To view the report, go to:

http://www.vanderbilt.edu/Econ/wparchive/workpaper/vu03-w24.pdf

Foreign Born

The 2000 Census reported 31 million foreign-born US residents, up from 20

million in 1990; 52 percent of the US immigrants were from Latin America. Social

scientists examining census data say that one of the most striking patterns is

the decline of marriage. One in three babies nationally, and two in three among

Blacks were born out of wedlock. Almost 30 percent of Black and Hispanic

children lived in families that had incomes below the poverty line.

Americans are mobile, but most do not move long distances.

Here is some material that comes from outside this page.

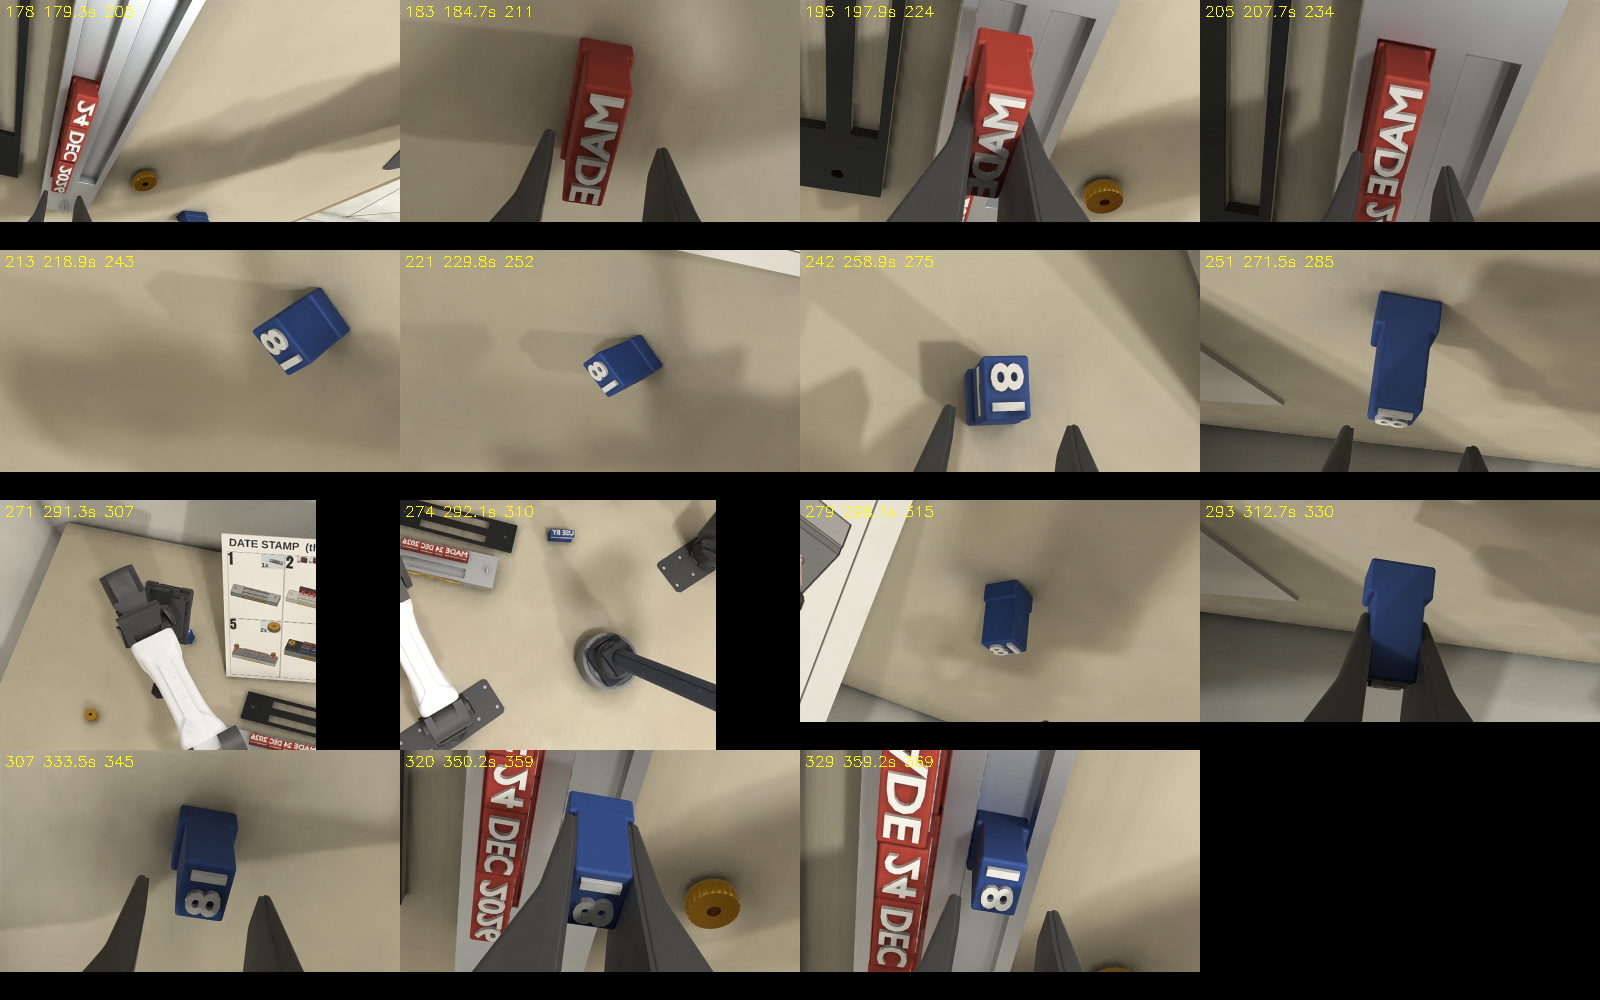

Almost two-thirds of

Americans lived in the state where they were born in 2000, but in the 15 months

before the census, about 20 percent of the 105 million households changed

residences.

Janitors

Albertsons Inc., Ralphs Grocery Co. and Safeway Inc.'s Vons supermarkets in

southern California agreed to pay $4,500 to $9,300 each to 2,100 janitors who

were classified as subcontractors and underpaid from 1994 to 2001. Janitors

employed by the supermarkets worked for a national contracting firm, Encompass

Services or Building One Service Solutions (now in bankruptcy), which in turn

used more than 200 subcontractors who claimed that the workers were independent

contractors earning $250 a week for 70-hour weeks, or less than the minimum

wage. In 2001, the supermarkets agreed to raise janitors' wages, either by

hiring them directly or hiring union contractors. Under the settlement pushed by

the monitoring group Maintenance ation Trust Fund, the grocery stores

admitted to being joint employers with the cleaning contractors. Wal-Mart faces

a similar suit. Federal agents in 2003 raided 60 Wal-Mart stores in 21 states

and arrested 250 janitors, accusing them of being illegal migrants from Eastern

Europe.

In a separate case, Wal-Mart is accused of discriminating against female

employees by paying them less and promoting them less often. In summer 2004, a

San Francisco federal judge allowed up to 1.5 million women to file a

class-action suit against Wal-Mart, making it the largest discrimination case

ever- Wal-Mart is appealing the class-action certification. Across the US,

full-time working women earn 80 percent of what men do, a median $560 a week

compared to $693 a week in 2004, up from 62 percent in 1979, reflecting the

rising educational levels of women. Women narrow the gap most during recessions,

such as 1990-91 and 2001.

Unions

California allows people to become lawyers via apprenticeship, and the UFW runs

an apprenticeship program for aspiring lawyers; the State Bar estimates that 30

people are doing a law apprenticeship at any one time. UFW founder Cesar Chavez

saw former UFW General Counsel Jerry Cohen mentor young volunteers, and

established the United Farmworkers School of Law program about 1980; current UFW

General Counsel Marcos Camacho is a graduate of the apprenticeship program.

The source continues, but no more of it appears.